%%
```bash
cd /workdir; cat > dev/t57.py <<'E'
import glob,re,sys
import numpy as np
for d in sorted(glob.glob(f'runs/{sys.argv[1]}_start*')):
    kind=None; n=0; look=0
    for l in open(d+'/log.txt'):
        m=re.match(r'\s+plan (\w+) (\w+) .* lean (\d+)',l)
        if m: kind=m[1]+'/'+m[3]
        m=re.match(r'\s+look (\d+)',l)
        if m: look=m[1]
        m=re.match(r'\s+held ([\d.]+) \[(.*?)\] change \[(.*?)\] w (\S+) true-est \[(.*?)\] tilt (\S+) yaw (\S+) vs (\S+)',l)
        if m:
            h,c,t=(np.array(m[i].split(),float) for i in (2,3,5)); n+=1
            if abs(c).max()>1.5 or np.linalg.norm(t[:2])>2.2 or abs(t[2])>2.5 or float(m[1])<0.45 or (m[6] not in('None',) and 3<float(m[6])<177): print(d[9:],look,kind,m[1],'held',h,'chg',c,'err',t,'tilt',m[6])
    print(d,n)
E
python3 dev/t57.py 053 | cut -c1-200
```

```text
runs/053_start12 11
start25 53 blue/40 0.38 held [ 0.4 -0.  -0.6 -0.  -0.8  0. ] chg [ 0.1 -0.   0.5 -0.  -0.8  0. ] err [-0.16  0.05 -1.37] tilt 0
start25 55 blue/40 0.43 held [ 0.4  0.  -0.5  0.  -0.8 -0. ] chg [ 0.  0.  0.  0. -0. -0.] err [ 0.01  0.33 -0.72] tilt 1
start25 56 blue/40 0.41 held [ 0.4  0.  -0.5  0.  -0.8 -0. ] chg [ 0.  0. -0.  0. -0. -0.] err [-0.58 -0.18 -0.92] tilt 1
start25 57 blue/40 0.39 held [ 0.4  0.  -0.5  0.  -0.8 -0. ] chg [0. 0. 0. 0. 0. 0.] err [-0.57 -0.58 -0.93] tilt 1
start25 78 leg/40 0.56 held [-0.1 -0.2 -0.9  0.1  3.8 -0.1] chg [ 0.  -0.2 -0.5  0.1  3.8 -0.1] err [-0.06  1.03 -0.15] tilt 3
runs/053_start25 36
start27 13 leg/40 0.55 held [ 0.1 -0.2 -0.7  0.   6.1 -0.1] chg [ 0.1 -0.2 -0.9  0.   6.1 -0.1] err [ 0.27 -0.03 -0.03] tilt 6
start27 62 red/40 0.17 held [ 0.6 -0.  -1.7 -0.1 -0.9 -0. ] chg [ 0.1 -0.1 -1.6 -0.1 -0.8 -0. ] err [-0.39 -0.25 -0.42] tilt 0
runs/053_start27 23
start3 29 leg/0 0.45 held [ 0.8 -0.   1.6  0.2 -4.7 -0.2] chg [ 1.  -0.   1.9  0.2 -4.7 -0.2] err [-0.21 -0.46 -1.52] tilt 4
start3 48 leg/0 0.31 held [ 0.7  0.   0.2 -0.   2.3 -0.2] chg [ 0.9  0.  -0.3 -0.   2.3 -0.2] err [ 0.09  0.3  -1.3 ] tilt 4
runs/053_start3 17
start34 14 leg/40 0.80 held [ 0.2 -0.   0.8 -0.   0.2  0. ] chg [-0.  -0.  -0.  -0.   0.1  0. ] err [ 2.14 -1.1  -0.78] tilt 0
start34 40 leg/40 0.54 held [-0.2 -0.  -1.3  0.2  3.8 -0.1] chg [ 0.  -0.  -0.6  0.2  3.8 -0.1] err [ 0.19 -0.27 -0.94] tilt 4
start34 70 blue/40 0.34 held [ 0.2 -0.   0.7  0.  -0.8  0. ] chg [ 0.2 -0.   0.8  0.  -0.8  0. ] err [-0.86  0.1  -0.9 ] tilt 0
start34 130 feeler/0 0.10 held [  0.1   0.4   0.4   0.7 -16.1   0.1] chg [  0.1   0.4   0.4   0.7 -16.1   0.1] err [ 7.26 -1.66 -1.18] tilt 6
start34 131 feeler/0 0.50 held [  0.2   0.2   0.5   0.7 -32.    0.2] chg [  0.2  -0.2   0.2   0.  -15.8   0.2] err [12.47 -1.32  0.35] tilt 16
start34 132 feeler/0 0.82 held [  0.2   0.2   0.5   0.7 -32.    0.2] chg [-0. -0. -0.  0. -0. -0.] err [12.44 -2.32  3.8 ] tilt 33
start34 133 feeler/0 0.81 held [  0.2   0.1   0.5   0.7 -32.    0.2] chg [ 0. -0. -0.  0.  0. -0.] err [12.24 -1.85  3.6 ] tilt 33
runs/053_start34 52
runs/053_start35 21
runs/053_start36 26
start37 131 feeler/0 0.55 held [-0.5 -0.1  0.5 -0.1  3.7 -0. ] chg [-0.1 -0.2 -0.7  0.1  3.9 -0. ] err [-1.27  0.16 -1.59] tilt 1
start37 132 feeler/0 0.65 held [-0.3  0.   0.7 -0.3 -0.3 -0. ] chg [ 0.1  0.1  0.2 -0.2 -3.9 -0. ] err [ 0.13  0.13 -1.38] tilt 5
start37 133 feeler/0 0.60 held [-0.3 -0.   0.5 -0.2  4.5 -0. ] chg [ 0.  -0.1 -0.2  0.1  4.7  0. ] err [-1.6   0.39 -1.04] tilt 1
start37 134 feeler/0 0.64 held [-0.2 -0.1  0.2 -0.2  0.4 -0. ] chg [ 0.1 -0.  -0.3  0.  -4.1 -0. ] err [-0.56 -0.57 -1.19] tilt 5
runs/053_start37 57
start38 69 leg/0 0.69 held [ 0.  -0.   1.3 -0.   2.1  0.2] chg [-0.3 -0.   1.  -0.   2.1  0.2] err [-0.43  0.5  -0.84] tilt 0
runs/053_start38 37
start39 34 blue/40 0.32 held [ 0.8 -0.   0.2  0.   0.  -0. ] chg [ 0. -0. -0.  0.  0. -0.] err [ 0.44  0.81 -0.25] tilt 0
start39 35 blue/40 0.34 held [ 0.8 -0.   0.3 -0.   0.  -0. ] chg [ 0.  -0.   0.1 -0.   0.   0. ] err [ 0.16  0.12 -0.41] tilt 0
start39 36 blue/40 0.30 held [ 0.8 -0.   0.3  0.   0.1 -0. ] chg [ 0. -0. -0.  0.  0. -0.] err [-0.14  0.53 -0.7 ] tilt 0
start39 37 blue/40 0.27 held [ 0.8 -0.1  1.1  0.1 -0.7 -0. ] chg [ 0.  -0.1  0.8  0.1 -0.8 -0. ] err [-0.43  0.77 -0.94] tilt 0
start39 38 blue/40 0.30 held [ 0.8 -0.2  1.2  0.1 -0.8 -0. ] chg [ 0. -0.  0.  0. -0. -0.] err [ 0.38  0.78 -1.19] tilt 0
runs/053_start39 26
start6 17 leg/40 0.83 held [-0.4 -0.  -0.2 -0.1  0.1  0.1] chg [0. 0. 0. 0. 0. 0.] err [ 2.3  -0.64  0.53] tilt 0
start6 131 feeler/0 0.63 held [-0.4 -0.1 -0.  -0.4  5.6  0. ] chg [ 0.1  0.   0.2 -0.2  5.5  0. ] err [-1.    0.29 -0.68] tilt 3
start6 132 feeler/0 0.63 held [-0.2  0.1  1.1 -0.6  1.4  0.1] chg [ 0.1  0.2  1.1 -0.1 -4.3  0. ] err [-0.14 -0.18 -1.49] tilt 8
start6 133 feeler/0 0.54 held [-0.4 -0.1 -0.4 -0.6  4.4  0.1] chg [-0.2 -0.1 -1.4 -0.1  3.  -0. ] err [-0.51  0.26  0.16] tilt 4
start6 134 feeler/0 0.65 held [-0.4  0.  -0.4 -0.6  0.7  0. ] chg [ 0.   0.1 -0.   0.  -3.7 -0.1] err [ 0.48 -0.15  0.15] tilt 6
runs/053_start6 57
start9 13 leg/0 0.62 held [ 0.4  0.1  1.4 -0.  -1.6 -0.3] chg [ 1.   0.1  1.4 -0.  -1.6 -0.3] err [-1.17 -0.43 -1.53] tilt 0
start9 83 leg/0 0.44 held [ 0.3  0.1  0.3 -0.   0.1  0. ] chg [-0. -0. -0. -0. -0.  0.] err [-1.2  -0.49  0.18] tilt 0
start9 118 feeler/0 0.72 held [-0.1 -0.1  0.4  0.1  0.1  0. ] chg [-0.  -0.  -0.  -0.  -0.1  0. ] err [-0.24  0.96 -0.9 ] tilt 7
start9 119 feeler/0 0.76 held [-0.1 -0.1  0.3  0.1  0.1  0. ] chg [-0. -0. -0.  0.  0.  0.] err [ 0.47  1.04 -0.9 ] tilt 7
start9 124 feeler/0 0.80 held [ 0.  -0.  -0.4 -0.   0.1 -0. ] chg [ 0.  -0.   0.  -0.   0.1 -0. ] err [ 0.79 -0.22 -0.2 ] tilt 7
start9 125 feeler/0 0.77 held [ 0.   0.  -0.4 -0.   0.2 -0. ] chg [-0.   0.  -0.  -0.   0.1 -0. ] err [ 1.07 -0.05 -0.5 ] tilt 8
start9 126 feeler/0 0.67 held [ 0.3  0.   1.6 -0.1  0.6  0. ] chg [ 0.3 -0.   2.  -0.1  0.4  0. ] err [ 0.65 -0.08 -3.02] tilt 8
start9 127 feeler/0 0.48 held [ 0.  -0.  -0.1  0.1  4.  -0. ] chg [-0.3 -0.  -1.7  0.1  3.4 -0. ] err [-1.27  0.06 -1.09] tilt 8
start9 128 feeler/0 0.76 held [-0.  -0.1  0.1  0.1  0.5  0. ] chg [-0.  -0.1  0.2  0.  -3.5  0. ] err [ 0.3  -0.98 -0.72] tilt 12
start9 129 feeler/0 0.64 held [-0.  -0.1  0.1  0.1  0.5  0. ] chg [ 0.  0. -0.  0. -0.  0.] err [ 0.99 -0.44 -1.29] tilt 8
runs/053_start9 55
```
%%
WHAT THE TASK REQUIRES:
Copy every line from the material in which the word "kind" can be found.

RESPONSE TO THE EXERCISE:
    kind=None; n=0; look=0
        if m: kind=m[1]+'/'+m[3]
            if abs(c).max()>1.5 or np.linalg.norm(t[:2])>2.2 or abs(t[2])>2.5 or float(m[1])<0.45 or (m[6] not in('None',) and 3<float(m[6])<177): print(d[9:],look,kind,m[1],'held',h,'chg',c,'err',t,'tilt',m[6])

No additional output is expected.